Till 2014, I had been under the impression that cheetah is the fastest in land. Now I stand disabused of that notion. Last year, they measured the speed of the land mite, from southern California, with the unpronounceable scientific name, Paratasotomus macropalpis. It can run 20 times faster than a cheetah but is “no bigger than a sesame seed”, at roughly 322 of its body lengths per second—the equivalent of a human running at 2,092 km per hour. A cheetah which can do 97 kmph does only 16 body lengths per second. The only thing between the mighty mite and the cheetah is Australian tiger beetle, which does 171 body lengths per second.

Focus came back to strange weddings this year when a woman in UK, Grace Gelder, proposed to herself and then married herself. Previously we have heard of stranger events, of women marrying buildings, cobras—even Aishwarya Rai was once famously rumoured to have married a tree—and women and men marrying dogs. A London woman married both her pet cats Spider and Lugosi, and in Copenhagen an animal rights activist reportedly married her pet horse. For Sharon Tendler, it was love at first sight when she saw Cindy the dolphin which she eventually married in an Israeli resort, as best dolphins escorted the groom swimmingly.
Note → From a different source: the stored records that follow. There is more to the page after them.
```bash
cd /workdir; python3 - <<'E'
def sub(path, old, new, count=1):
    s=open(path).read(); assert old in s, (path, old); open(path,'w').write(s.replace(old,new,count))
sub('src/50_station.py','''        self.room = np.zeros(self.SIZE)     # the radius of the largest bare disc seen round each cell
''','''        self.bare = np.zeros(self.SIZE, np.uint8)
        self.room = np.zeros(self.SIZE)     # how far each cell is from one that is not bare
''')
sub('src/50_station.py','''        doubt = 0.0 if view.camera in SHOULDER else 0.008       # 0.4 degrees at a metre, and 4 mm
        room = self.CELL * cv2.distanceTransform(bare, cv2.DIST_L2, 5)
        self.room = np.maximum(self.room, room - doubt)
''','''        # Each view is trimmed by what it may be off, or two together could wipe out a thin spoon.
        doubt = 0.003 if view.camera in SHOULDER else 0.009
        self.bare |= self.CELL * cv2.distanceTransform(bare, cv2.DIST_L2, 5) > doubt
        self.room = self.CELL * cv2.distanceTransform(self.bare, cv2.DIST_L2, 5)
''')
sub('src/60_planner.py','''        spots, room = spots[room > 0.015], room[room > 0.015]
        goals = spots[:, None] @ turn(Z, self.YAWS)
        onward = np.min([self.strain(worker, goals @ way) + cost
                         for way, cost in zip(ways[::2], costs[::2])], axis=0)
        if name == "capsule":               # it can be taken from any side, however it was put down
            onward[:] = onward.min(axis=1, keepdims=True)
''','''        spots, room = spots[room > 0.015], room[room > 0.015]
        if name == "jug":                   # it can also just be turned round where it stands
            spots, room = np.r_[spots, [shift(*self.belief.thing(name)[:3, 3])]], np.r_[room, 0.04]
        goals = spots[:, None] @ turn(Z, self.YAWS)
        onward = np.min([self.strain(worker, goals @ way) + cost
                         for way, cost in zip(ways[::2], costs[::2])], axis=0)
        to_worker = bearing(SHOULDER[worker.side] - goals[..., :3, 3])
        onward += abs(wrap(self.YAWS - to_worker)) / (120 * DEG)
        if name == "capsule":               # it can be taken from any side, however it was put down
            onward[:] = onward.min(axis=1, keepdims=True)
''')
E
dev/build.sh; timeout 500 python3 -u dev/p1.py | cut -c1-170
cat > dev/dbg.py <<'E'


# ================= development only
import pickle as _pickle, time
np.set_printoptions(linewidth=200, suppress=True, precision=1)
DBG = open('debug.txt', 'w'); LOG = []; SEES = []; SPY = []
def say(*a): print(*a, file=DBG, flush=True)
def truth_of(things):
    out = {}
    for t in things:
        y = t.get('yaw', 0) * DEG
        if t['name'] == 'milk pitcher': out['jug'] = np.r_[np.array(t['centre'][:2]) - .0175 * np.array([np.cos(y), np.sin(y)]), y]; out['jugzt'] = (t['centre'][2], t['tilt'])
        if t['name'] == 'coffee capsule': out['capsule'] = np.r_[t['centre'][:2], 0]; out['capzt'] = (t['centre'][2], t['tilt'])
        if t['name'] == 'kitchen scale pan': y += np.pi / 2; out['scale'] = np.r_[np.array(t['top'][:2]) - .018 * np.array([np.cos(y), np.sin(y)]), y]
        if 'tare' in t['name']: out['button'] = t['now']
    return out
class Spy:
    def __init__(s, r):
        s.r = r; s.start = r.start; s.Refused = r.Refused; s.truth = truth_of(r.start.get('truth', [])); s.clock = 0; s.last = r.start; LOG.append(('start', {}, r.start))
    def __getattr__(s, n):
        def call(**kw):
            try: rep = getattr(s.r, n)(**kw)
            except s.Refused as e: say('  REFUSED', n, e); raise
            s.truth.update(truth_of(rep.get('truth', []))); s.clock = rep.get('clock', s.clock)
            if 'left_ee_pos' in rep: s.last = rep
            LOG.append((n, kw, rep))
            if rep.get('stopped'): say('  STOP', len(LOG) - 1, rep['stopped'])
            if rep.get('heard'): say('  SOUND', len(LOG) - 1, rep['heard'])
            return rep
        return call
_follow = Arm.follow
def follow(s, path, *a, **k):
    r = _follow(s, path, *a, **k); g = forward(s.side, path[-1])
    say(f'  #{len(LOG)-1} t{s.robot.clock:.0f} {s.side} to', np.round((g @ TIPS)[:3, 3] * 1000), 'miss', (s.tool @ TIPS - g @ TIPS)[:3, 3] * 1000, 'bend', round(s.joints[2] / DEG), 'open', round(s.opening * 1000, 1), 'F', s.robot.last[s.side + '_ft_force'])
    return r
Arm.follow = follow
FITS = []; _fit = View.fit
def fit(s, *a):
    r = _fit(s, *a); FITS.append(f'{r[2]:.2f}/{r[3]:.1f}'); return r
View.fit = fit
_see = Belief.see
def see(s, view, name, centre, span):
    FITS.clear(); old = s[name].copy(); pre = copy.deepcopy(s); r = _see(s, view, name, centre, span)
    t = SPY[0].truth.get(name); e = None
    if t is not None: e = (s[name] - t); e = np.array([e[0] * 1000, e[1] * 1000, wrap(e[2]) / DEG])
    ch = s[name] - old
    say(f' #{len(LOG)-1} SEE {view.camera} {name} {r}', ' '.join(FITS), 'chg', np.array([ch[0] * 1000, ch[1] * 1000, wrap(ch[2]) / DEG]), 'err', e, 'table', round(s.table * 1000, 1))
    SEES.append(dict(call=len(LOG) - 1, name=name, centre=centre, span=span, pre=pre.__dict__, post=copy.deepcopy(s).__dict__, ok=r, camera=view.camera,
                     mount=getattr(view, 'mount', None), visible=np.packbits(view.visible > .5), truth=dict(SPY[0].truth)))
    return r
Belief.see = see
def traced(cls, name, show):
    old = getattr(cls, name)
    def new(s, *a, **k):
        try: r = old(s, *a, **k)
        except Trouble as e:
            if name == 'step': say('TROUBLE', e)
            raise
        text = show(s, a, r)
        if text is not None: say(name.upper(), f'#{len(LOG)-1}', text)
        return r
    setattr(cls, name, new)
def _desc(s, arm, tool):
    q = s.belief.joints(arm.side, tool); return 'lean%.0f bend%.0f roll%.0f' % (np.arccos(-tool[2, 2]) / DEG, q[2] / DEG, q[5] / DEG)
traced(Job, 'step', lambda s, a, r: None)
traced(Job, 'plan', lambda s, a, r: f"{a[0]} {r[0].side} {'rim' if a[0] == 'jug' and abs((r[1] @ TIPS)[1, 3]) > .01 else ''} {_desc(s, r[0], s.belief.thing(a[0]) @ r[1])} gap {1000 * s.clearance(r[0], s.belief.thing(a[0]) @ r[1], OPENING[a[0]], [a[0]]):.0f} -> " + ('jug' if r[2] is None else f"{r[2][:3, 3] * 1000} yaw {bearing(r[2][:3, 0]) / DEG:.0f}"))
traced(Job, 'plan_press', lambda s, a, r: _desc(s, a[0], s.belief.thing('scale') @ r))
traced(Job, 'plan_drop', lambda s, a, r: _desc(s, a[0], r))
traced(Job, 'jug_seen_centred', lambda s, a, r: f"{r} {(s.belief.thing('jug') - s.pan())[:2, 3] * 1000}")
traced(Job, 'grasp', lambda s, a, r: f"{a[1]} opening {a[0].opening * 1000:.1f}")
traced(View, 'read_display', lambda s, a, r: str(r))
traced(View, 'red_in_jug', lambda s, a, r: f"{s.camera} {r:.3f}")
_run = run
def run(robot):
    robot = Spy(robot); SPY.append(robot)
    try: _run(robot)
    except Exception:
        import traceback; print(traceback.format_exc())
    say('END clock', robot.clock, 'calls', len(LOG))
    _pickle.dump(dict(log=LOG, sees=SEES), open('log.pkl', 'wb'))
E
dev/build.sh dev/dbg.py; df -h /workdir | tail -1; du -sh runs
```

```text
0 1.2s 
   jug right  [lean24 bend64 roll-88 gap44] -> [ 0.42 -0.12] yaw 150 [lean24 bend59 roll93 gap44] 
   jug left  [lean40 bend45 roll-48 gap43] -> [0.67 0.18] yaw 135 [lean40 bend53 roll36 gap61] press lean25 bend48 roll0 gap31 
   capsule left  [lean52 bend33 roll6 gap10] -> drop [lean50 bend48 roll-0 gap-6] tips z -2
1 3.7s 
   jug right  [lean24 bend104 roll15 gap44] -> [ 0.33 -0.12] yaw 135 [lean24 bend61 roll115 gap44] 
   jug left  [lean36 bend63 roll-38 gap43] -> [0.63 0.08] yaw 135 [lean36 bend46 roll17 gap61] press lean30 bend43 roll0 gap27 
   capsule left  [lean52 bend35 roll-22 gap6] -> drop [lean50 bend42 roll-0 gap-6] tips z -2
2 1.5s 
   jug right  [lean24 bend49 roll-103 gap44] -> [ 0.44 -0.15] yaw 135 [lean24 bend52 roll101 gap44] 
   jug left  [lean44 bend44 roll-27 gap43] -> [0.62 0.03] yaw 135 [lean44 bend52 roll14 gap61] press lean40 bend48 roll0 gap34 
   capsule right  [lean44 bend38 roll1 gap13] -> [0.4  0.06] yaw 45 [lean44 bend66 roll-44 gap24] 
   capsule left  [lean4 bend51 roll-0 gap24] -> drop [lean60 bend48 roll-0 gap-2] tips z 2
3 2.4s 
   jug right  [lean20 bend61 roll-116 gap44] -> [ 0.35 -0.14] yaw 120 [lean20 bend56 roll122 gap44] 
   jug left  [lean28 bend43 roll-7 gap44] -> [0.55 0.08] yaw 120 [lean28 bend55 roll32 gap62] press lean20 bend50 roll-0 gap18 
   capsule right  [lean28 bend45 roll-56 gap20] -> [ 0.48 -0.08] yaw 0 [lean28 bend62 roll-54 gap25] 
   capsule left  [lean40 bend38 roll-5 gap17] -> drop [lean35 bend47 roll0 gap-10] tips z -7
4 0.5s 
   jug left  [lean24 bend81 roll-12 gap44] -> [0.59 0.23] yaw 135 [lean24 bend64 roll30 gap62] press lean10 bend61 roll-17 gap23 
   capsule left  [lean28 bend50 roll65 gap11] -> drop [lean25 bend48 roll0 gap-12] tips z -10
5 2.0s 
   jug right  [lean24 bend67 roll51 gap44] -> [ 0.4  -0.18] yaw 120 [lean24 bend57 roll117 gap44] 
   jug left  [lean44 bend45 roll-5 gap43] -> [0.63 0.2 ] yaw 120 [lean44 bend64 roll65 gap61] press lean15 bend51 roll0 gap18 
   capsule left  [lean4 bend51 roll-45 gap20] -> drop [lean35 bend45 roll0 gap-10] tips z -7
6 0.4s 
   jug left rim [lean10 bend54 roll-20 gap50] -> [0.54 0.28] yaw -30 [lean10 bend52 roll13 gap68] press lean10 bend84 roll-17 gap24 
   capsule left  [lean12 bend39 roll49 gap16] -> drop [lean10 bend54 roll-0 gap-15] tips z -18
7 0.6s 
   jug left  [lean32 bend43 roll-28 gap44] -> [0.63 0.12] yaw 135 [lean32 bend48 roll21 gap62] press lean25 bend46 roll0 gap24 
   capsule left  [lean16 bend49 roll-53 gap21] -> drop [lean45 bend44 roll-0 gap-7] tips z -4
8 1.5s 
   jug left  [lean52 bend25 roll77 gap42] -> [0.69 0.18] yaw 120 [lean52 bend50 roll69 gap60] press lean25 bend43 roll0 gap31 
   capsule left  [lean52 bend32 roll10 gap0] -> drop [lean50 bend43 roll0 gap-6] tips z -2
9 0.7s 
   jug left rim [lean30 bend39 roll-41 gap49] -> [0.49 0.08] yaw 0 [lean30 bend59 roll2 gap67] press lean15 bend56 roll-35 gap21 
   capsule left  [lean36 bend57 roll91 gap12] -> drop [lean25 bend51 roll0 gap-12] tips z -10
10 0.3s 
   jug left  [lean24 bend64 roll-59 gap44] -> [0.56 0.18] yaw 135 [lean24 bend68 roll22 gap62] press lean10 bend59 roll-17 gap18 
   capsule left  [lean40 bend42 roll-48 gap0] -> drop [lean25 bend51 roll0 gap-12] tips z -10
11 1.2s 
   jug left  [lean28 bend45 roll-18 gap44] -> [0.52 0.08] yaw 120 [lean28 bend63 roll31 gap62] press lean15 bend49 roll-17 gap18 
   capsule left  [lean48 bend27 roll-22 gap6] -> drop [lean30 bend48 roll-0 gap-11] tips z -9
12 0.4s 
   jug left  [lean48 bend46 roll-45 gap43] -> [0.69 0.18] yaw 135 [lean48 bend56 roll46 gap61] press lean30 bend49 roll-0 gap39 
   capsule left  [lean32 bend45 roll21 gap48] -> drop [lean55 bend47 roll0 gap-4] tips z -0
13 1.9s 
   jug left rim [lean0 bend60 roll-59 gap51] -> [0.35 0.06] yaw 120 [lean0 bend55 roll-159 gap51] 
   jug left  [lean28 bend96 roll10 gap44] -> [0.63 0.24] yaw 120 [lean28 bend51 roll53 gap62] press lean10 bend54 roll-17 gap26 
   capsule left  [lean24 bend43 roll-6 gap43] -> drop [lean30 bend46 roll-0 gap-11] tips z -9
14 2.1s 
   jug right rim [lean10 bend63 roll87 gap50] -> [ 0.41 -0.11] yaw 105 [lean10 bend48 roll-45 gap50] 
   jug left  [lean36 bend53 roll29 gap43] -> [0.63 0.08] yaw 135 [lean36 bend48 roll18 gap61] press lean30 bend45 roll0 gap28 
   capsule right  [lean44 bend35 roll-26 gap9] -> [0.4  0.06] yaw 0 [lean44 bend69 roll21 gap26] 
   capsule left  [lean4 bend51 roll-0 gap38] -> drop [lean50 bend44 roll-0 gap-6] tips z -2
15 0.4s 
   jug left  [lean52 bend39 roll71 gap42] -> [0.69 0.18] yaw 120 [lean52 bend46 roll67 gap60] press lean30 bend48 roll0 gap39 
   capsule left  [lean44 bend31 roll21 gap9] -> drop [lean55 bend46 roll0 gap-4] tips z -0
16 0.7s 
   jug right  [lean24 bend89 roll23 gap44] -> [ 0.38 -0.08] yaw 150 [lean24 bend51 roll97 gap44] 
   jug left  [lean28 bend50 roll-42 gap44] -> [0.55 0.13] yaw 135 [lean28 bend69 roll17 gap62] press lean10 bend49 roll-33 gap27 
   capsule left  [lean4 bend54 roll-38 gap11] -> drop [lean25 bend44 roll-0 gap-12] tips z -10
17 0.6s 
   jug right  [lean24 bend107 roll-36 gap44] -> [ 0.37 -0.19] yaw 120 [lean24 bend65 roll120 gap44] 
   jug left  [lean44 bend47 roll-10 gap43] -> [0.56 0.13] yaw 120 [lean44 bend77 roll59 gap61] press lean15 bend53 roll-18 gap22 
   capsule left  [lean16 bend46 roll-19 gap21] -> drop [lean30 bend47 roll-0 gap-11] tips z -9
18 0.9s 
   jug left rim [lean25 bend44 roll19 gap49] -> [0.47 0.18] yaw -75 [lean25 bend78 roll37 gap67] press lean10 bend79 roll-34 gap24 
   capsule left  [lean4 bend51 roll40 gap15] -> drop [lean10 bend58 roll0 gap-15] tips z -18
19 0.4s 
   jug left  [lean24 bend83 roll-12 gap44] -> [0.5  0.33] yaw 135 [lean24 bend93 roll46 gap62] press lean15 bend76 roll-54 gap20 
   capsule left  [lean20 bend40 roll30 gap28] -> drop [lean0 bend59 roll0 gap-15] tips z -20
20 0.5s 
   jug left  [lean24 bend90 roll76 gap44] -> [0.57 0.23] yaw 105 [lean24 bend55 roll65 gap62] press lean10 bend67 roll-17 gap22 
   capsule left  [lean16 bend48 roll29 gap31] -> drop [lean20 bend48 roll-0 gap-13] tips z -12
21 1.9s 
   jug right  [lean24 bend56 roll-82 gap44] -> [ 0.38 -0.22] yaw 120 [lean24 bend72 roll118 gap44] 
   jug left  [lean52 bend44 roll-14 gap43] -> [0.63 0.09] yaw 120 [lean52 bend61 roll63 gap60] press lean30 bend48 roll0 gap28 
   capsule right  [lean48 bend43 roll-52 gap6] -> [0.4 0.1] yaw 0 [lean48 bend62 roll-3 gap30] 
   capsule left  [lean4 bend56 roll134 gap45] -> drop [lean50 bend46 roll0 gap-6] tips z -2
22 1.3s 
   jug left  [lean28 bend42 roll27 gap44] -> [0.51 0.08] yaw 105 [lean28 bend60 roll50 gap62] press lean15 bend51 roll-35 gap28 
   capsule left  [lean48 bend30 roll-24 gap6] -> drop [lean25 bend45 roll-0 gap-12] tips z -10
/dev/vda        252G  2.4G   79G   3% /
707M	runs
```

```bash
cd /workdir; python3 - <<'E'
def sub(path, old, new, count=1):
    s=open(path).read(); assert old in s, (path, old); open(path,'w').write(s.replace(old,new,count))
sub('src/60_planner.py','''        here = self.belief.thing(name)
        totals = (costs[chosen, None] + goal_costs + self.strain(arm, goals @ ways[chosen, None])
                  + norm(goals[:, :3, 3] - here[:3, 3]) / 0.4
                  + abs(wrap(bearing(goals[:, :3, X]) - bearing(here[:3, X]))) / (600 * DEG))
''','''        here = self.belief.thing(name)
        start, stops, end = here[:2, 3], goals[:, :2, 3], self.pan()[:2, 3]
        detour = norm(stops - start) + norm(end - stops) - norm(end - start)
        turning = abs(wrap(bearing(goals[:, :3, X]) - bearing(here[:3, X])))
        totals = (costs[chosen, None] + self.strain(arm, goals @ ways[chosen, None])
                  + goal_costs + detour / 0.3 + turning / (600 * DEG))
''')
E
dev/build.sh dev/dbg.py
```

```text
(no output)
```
A Sudanese man even married a goat he was in a relationship with and had to pay a dowry as well. A South Korean married a pillow, even. For most, it is a matter of companionship, but for some it is superstition as reportedly happened in Palpudupet when a couple of seven-year-old girls were married to frogs sometime in 2009. Thankfully at the end of the ceremony, the frogs were thrown back into the pond they came from. Grace, on the other hand, had had enough of the dating scene and after being single for six years, she took inspiration from a Bjork song, My name is Isobel, married to myself. She proposed to herself in a park bench, accepted the proposal and married herself in a rural farmhouse in Devon and when time came for the married couple to kiss, she kissed herself in the mirror.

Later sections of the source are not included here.